On each side of the table, a volunteer holds a bag underneath a funnel while another pours one cup of white rice and vitamin powder. Then, the bag is passed to the next person to be weighed. 

“Each bag has to weigh between 300-480 grams,” Hetzer said.

If a bag is heavier, the volunteer will use a provided spoon to remove some rice. If it is too light, they will add more rice.

While these functions can be handled by children, an adult must handle the next step: each bag must be sealed, then boxed.

After the two-hour session ends, volunteers and staff regroup in the main room where had orientation.
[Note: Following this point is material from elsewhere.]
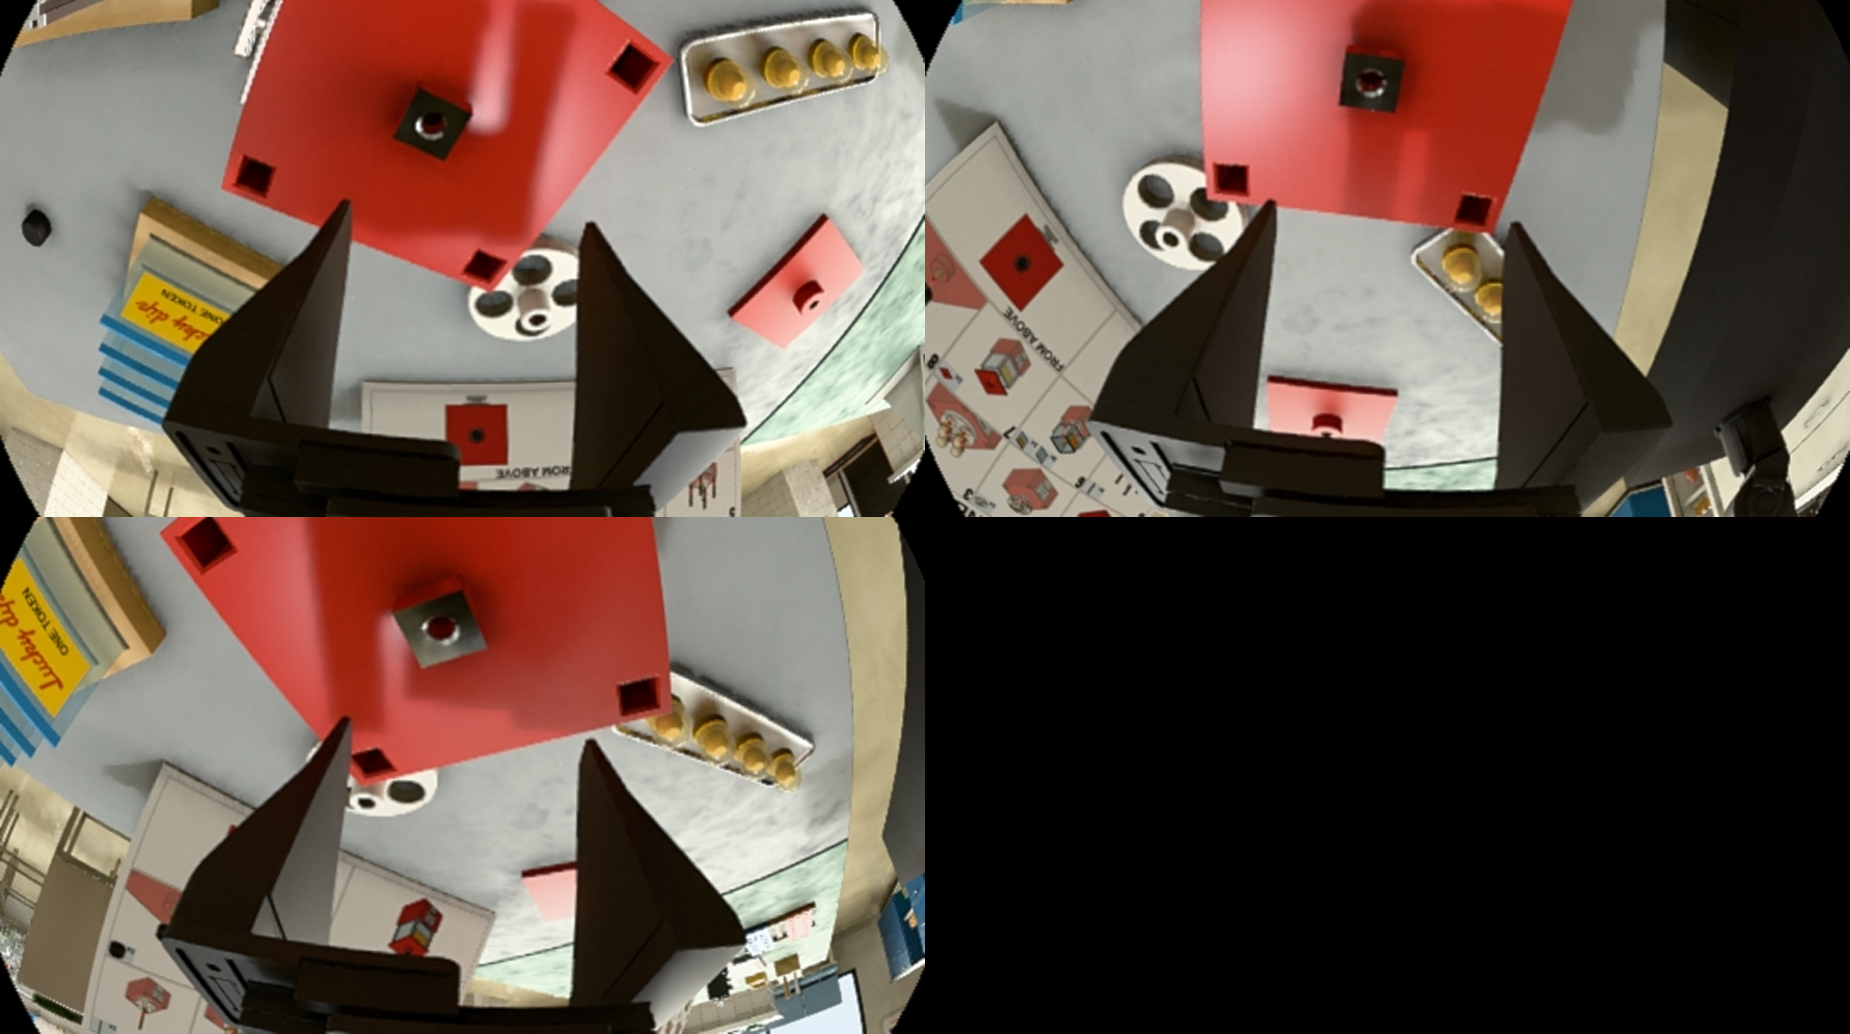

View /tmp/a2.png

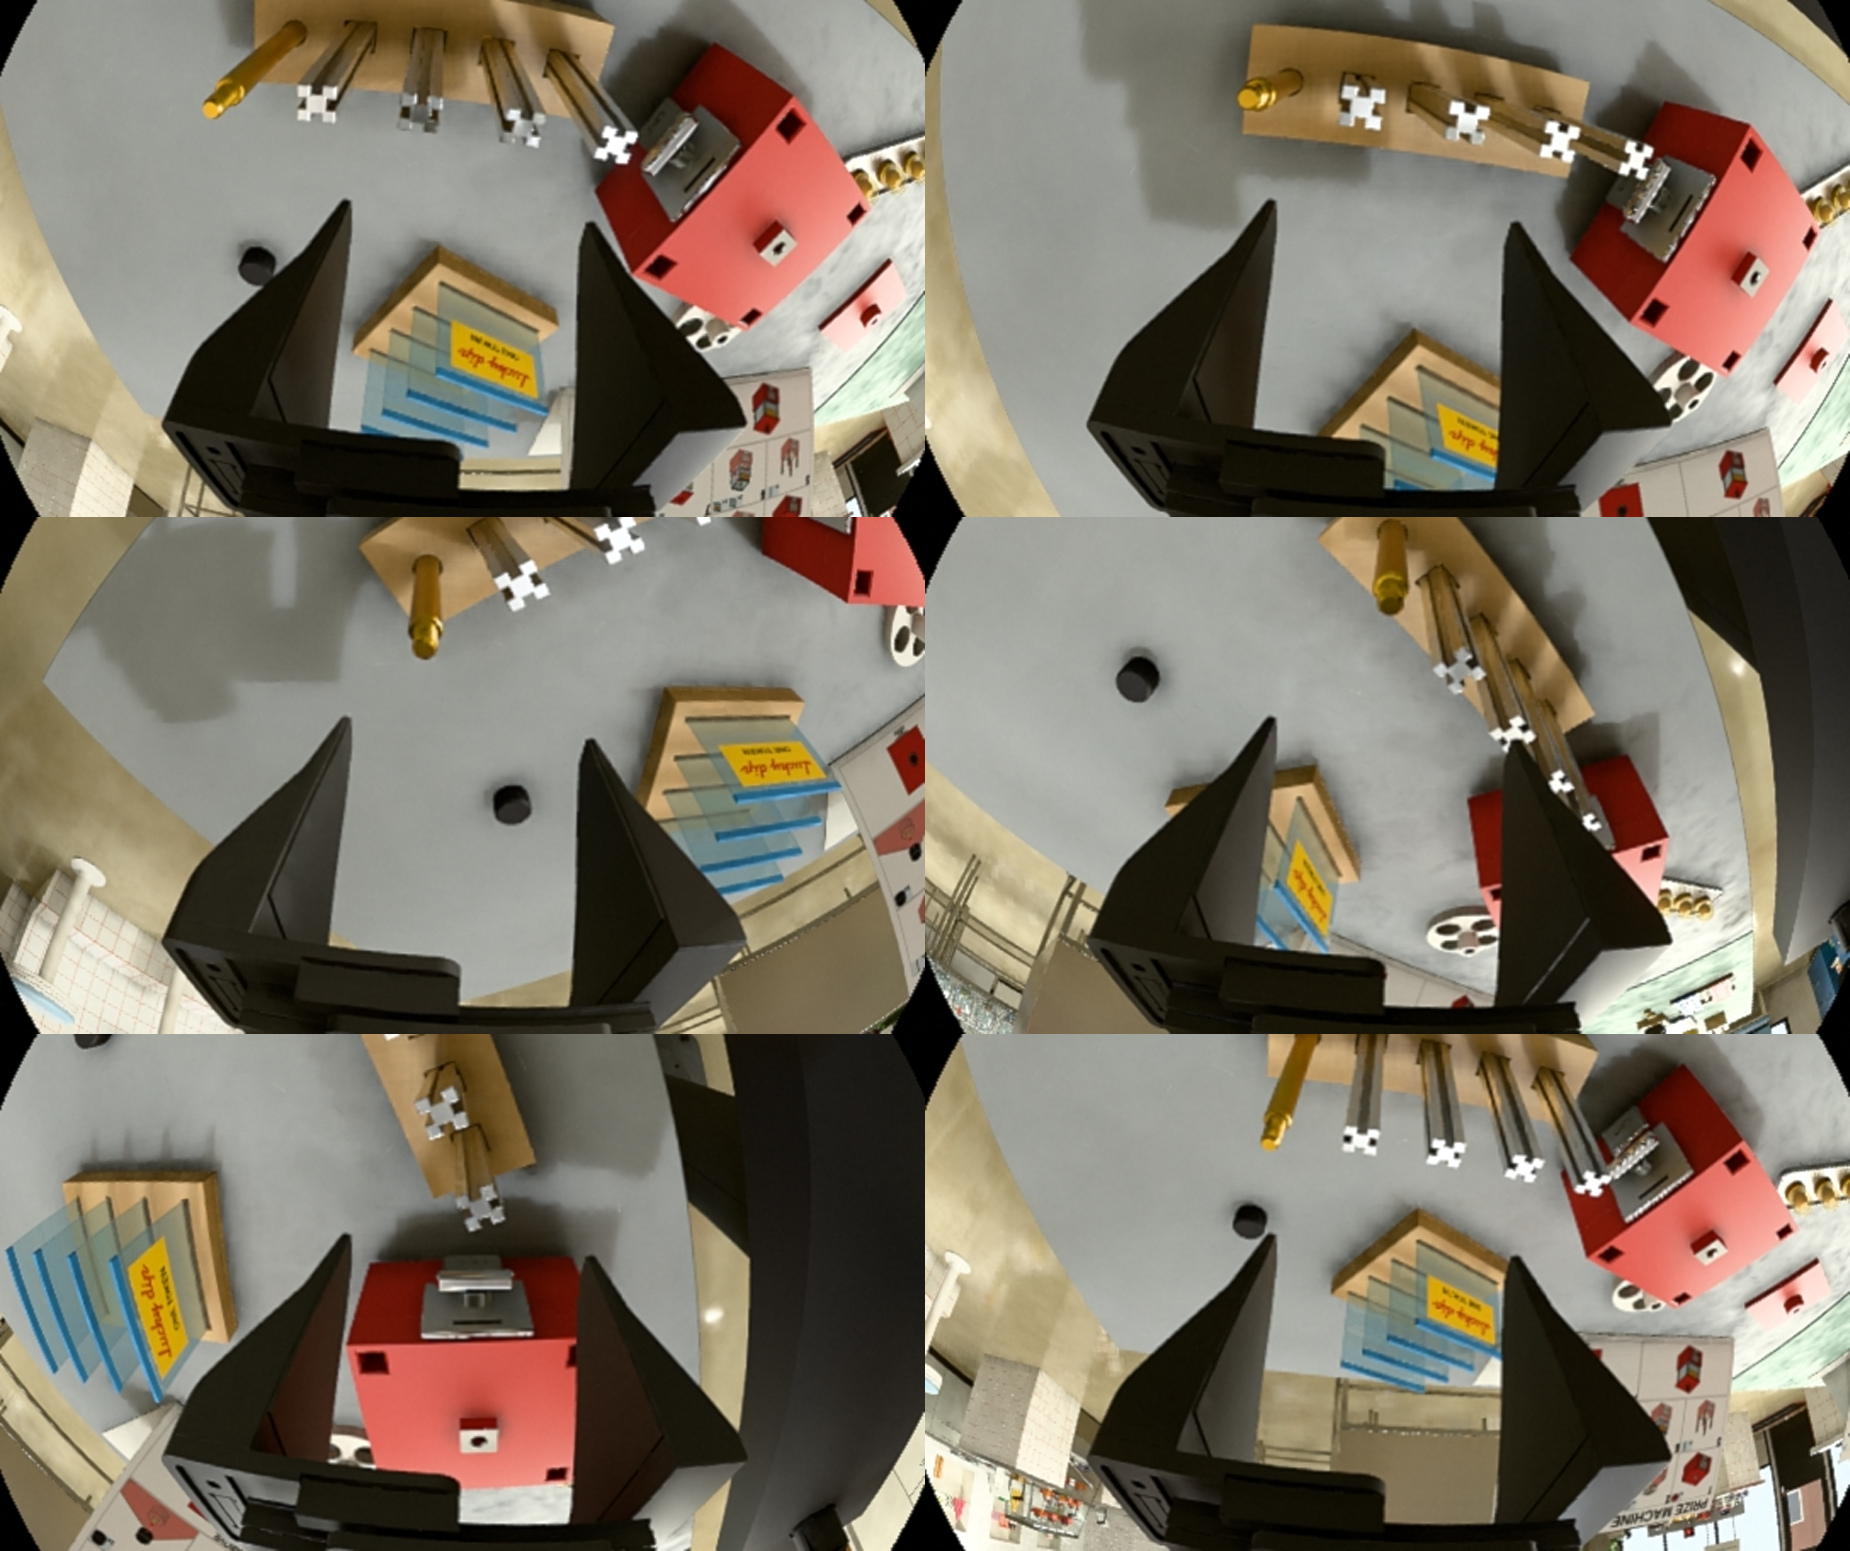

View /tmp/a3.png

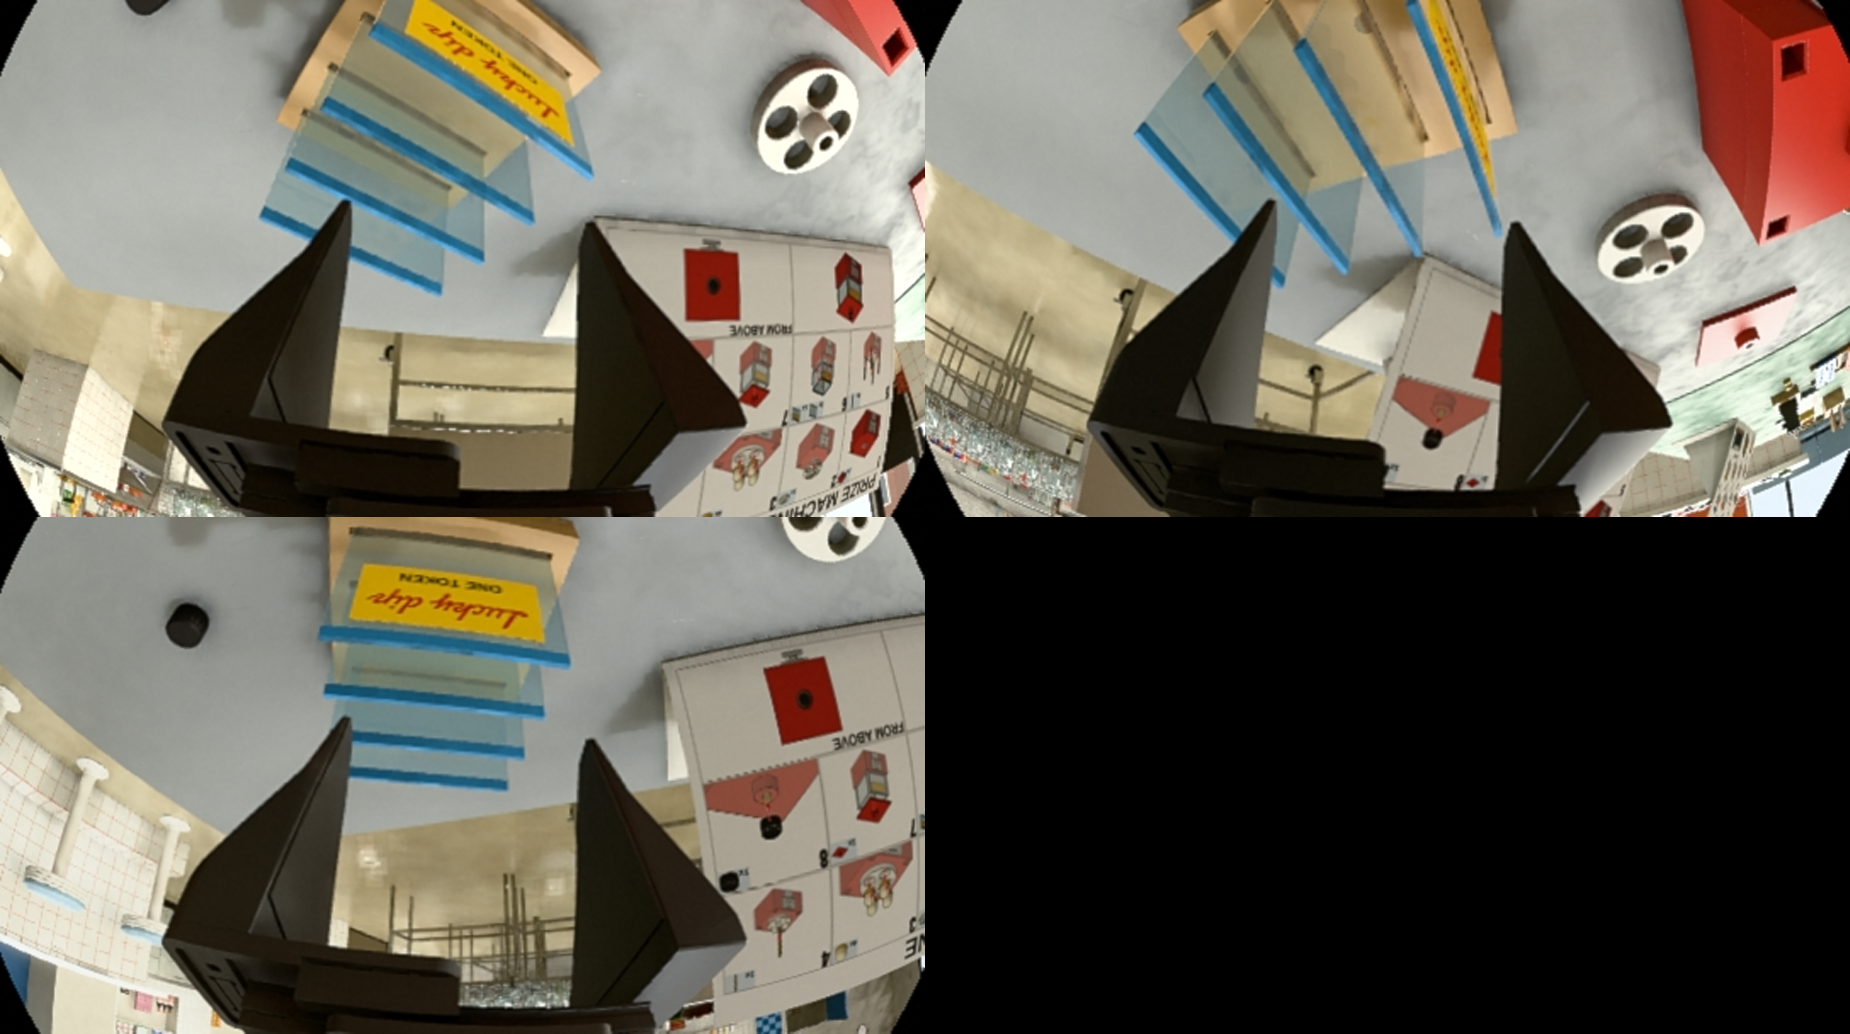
They are applauded by staff and told how many boxes they packed, how many children they fed and for how long, Hetzer said.

“Because you chose to come and here pack food for two hours, you changed the lives of 140 kids,” Hetzer tells volunteers.

Many businesses and groups use the packing sessions as team-building events, Hetzer said.

“Just yesterday we had Southwest Airlines here,” he said. “We had over 100 Southwest employees.”

Hetzer also said the Mesa Police Department will come in with full-gear to package food.

Other common volunteer groups are from Allstate, Humana, Wells Fargo, various schools from the Chandler and Mesa school districts, and fraternities at Arizona State University, Hetzer said.

Special needs groups will also attend sessions, he said.

“They will be primarily our label group,” Hetzer said.

Lauren Clay, Daniel Ariel and Tristan McDannel were part of a group of volunteers from Wells Fargo in Chandler.

All three have volunteered with other organizations before: McDannel with HALO Animal Rescue, Ariel with Dumb Friends League animal shelter; and Clay as a “carebear” at Sun Lakes of Arizona Community.

But all three said they prefer volunteering at Feed My Starving Children Mesa.

“I like that anyone can do it,” Clay said.

Young children, even under 5, participate by pouring ingredients into the bags, Hetzer said.

Although Feed My Starving Children is a Christian organization, it does not exclude people of other or no faiths, Hetzer said.

“It is a religious organization, but it doesn’t feel exclusionary,” Ariel said.

“It’s a lot livelier,” McDannel said. 

Dwayne Lewis, a student at Mesa Community College, has packaged food with Feed My Starving Children Mesa six times.

He enjoys how other volunteers communicate and help each other when they need it, he said.

The largest limitation Feed My Starving Children faces is funding, Hetzer said.

“At packing sessions, we ask for donations because all of our food is donated,” Hetzer said.

Without donations, Feed My Starving Children cannot purchase ingredients or pay for shipping, Hetzer said.

There also are never enough volunteers. The number can fluctuate weekly and can leave 50 to 60 spots open in a volunteer group, Hetzer said.

Still, the gaps do not make a major difference as the volunteers who are on hand often pick up the pace. Hence, Hetzer does not have to recruit many volunteers often, he said.

And when he does need volunteers, he said he contacts churches and affiliates of Feed My Starving Children. 

The five staff members also do not have much time to get to know the 200 volunteers very well in every two-hour session, he said. 

During sessions, staffers assist volunteers and during the 30 minute period between sessions, they replenish supplies and finish any cleaning that volunteers may not have completed properly, such as wiping down tables or sweeping, Hetzer said.

But Hetzer believes volunteers return regardless because of the kids they feed, he said.

During one of the debrief sessions, 200 people produced in two hours enough food to feed 140 kids for a year, Hetzer said.

“The reality is where else can you spend two hours of your day and change lives like that?”

Hetzer said he discovered that people have a “human desire to help the less fortunate,” something he said is especially noticeable during the holiday season when the packing sessions are “booked.”

Usually around holiday seasons, people want to give back and because kids are out of school, Hetzer said.

Hetzer believes Feed My Starving Children is successful for two main reasons: a “simple” mission of feeding kids and a “fun and rewarding,” family-friendly means of achieving it, he said.

Hetzer said many parents take their children to volunteer to combat “selfish” tendencies, noting:

“Parents want kids to be thankful for what they have.”